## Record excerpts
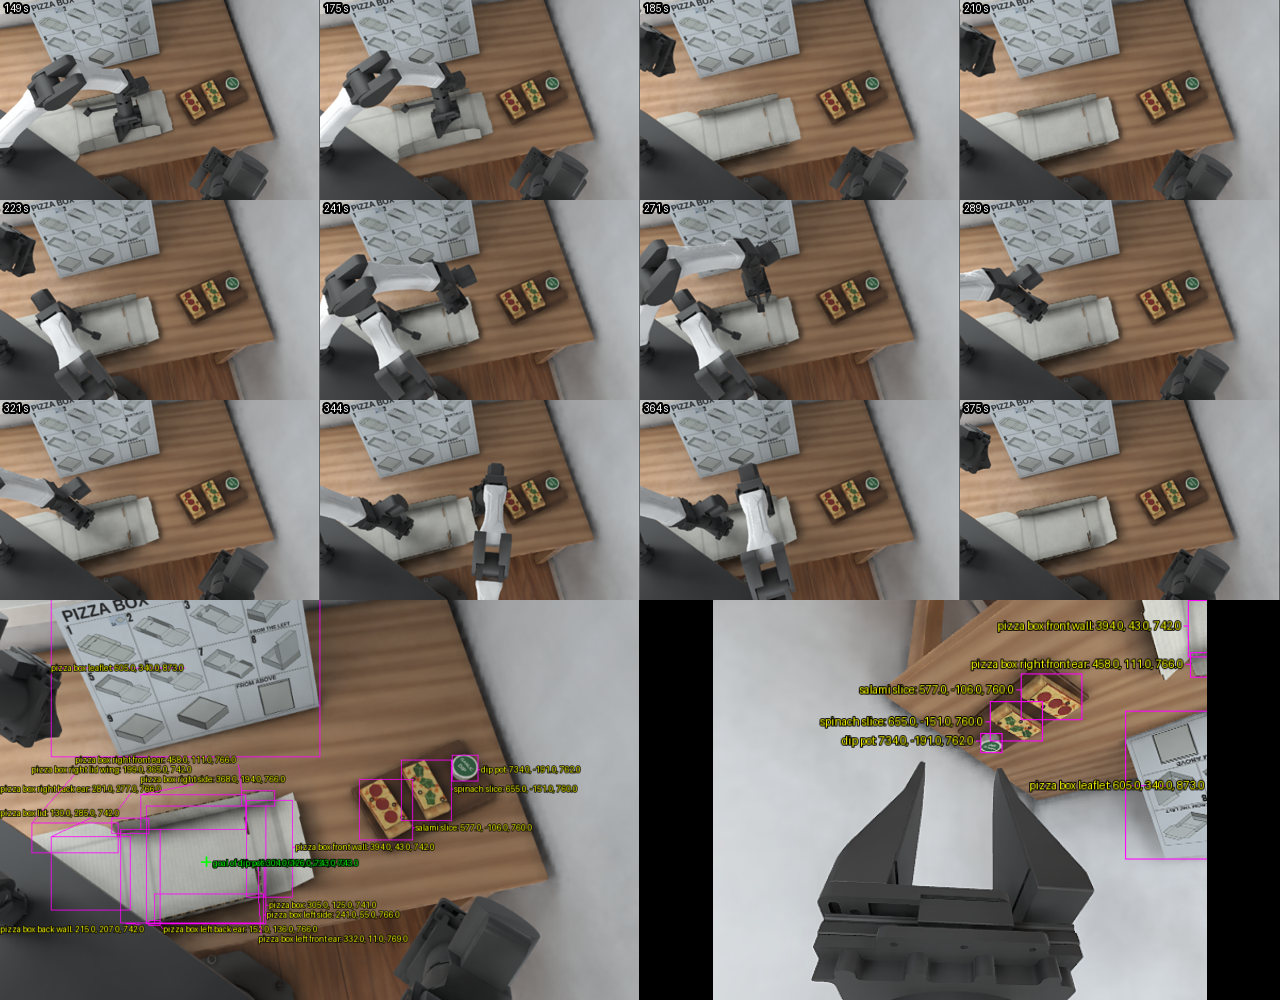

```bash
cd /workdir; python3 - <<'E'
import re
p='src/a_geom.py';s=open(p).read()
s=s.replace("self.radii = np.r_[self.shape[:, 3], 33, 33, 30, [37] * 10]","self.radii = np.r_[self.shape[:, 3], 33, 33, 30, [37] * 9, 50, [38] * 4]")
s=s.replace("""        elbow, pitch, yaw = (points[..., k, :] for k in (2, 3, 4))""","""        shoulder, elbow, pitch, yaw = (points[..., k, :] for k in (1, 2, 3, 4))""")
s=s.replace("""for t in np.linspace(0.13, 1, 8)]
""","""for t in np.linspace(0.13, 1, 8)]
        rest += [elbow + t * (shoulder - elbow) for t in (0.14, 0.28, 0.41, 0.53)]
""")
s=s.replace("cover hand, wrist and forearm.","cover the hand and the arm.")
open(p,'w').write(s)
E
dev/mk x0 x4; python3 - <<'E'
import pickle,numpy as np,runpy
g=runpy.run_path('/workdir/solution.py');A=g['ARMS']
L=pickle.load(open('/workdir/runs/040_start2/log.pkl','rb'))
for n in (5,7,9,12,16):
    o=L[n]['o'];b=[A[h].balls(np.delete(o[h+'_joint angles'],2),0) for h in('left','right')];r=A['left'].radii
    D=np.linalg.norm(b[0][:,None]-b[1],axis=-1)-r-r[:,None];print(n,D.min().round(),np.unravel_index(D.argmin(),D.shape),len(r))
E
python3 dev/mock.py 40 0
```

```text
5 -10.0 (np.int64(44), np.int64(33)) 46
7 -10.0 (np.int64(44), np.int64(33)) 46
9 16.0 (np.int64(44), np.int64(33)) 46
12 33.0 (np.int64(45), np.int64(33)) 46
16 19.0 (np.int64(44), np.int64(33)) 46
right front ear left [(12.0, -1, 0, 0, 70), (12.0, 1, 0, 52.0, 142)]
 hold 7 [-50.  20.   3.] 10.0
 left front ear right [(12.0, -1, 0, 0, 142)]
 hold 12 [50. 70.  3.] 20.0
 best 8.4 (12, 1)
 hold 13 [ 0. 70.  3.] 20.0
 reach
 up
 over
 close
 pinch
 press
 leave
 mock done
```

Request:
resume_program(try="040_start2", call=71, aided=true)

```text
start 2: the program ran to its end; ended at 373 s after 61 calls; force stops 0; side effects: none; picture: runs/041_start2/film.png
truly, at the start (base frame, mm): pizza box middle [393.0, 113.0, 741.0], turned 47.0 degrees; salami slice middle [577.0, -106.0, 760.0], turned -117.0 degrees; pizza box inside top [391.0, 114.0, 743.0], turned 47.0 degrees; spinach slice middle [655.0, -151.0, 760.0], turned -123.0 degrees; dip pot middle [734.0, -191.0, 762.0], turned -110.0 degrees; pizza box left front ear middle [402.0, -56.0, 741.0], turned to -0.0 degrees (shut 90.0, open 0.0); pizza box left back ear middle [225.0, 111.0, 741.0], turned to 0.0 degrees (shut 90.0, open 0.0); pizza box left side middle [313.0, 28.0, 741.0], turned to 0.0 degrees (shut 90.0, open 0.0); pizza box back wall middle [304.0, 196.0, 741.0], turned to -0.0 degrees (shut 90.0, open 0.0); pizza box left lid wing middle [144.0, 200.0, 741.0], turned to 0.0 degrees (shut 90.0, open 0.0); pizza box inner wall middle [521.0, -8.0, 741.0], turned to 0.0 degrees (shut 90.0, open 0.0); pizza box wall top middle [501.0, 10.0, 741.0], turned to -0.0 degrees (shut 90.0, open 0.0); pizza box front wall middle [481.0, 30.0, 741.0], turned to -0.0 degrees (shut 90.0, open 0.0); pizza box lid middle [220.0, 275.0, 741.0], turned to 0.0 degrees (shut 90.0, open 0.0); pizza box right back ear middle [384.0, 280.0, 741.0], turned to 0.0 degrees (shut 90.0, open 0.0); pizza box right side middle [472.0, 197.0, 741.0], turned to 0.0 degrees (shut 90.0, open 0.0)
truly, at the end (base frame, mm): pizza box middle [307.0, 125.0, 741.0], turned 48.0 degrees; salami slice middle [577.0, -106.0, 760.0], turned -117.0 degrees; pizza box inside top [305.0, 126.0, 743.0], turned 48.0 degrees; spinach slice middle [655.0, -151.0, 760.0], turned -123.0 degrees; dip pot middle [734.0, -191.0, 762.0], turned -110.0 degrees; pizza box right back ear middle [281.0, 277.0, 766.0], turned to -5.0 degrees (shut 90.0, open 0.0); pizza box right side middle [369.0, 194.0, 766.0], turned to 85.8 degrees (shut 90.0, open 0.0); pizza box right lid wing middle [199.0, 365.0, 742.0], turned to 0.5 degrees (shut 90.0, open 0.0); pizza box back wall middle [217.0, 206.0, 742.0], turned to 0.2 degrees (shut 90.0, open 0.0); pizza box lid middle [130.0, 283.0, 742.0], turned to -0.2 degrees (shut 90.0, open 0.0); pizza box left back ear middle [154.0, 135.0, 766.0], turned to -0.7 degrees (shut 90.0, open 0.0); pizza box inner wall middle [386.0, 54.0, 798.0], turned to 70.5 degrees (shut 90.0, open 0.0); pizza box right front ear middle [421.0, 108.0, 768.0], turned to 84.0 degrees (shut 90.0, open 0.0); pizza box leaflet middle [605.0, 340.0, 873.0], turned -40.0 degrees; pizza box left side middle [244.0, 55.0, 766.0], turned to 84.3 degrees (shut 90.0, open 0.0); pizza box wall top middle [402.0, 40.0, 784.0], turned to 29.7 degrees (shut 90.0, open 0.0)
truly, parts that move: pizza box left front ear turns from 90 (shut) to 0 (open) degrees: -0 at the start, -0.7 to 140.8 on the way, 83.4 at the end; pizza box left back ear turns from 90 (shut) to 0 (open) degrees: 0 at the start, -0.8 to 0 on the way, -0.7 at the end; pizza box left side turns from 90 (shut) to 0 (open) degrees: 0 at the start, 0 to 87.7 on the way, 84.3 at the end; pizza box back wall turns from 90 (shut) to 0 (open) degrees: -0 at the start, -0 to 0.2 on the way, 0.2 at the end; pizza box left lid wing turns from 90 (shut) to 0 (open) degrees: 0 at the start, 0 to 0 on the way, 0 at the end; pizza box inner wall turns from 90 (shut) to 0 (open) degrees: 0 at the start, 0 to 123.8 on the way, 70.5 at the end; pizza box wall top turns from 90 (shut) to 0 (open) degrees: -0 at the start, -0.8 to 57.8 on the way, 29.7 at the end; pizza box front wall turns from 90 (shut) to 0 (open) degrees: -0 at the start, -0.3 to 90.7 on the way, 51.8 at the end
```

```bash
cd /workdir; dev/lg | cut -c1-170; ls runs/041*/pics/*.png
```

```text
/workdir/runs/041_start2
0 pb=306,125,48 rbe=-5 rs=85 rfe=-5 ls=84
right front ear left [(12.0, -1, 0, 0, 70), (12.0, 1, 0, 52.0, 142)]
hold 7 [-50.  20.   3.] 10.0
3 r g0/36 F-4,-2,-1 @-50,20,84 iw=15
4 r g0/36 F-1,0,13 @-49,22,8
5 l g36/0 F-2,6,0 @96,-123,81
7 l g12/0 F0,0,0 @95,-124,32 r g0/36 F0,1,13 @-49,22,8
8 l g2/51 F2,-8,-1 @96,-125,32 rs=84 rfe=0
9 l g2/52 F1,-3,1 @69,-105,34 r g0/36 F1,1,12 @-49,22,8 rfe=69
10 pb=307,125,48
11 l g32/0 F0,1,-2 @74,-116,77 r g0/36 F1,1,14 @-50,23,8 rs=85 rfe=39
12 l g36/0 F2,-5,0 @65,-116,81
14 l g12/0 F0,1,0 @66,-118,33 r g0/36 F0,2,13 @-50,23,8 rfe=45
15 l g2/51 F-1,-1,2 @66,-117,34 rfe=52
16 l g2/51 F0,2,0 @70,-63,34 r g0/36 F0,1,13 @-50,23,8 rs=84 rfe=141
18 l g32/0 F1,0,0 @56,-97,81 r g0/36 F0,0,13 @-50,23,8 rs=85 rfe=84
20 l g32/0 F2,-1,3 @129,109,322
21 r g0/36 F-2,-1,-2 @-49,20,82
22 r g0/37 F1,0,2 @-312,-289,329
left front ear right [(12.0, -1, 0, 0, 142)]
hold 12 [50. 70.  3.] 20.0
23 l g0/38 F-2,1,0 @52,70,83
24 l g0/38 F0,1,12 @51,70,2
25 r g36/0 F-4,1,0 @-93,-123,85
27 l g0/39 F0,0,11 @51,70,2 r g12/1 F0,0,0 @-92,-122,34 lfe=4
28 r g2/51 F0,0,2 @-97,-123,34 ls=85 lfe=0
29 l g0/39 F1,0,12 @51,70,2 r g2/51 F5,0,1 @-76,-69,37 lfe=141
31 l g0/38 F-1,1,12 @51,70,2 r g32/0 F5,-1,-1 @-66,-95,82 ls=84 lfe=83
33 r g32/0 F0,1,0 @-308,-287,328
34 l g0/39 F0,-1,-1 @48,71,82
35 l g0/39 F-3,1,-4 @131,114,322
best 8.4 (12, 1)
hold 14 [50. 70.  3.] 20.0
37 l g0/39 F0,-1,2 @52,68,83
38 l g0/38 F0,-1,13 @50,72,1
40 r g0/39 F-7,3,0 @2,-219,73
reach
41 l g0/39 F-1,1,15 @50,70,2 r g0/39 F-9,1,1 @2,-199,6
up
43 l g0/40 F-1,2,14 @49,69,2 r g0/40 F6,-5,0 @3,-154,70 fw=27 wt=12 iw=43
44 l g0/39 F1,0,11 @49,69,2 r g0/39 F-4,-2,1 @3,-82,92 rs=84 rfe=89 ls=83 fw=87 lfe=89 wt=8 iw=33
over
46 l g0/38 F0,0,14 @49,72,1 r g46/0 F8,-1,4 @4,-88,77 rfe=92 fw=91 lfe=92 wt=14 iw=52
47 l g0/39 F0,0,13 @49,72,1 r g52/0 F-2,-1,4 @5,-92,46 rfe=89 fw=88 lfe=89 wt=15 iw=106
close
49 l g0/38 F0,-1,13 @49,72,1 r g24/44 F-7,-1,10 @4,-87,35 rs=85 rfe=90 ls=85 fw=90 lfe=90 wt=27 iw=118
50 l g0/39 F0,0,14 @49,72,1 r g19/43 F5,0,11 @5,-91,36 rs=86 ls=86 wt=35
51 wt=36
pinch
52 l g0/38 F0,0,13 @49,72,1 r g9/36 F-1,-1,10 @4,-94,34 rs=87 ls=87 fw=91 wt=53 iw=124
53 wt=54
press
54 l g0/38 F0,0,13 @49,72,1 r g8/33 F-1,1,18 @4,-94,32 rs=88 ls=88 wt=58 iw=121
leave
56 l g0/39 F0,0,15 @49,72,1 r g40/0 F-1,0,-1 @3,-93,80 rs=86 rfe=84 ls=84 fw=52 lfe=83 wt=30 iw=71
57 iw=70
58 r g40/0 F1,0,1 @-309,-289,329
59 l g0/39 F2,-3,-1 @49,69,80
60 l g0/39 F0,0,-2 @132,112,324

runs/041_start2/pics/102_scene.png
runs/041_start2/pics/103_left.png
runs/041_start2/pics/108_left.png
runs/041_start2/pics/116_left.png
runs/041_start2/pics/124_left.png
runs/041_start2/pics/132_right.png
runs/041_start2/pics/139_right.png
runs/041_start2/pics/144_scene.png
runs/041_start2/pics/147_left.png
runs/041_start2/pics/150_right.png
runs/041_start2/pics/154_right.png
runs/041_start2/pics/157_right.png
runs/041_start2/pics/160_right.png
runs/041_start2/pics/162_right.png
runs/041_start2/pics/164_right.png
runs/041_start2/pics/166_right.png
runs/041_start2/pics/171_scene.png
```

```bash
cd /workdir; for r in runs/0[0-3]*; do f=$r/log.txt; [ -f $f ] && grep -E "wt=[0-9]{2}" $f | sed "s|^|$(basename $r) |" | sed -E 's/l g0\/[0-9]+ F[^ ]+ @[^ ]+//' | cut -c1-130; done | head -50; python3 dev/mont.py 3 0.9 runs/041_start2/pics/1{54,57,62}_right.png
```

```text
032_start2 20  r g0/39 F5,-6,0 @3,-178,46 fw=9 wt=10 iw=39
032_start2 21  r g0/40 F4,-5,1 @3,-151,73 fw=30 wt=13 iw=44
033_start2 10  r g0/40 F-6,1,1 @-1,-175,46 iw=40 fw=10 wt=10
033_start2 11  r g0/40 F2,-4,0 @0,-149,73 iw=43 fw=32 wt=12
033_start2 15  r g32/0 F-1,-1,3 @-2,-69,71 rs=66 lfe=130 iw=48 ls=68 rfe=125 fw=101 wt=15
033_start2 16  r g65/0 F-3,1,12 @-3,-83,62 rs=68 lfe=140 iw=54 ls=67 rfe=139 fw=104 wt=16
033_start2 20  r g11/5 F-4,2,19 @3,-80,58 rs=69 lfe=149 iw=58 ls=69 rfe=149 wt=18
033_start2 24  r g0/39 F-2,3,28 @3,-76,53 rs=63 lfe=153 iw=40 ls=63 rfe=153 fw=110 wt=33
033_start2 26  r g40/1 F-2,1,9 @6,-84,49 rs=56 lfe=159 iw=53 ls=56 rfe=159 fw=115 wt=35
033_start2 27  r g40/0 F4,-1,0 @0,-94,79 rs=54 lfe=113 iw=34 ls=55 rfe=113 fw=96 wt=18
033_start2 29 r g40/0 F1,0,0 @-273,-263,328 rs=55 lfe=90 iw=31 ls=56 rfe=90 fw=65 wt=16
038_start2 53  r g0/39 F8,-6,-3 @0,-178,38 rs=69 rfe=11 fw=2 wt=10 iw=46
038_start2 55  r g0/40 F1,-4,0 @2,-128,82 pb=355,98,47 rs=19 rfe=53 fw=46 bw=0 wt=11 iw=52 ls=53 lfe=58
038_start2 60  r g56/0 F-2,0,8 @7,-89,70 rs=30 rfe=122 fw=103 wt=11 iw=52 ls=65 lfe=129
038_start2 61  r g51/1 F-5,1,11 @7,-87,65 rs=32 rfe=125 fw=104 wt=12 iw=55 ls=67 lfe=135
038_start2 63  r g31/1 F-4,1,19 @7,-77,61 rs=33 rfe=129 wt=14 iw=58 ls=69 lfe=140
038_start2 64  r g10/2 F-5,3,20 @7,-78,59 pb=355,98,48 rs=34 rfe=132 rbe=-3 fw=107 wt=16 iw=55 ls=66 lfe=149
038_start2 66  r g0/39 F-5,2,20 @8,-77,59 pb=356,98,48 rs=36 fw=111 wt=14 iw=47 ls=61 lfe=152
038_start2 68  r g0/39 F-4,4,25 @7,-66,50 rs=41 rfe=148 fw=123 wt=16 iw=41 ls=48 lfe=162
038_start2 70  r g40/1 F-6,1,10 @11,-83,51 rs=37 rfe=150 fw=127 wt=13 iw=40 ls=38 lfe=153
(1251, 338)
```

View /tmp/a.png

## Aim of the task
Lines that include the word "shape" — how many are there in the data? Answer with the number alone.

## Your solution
2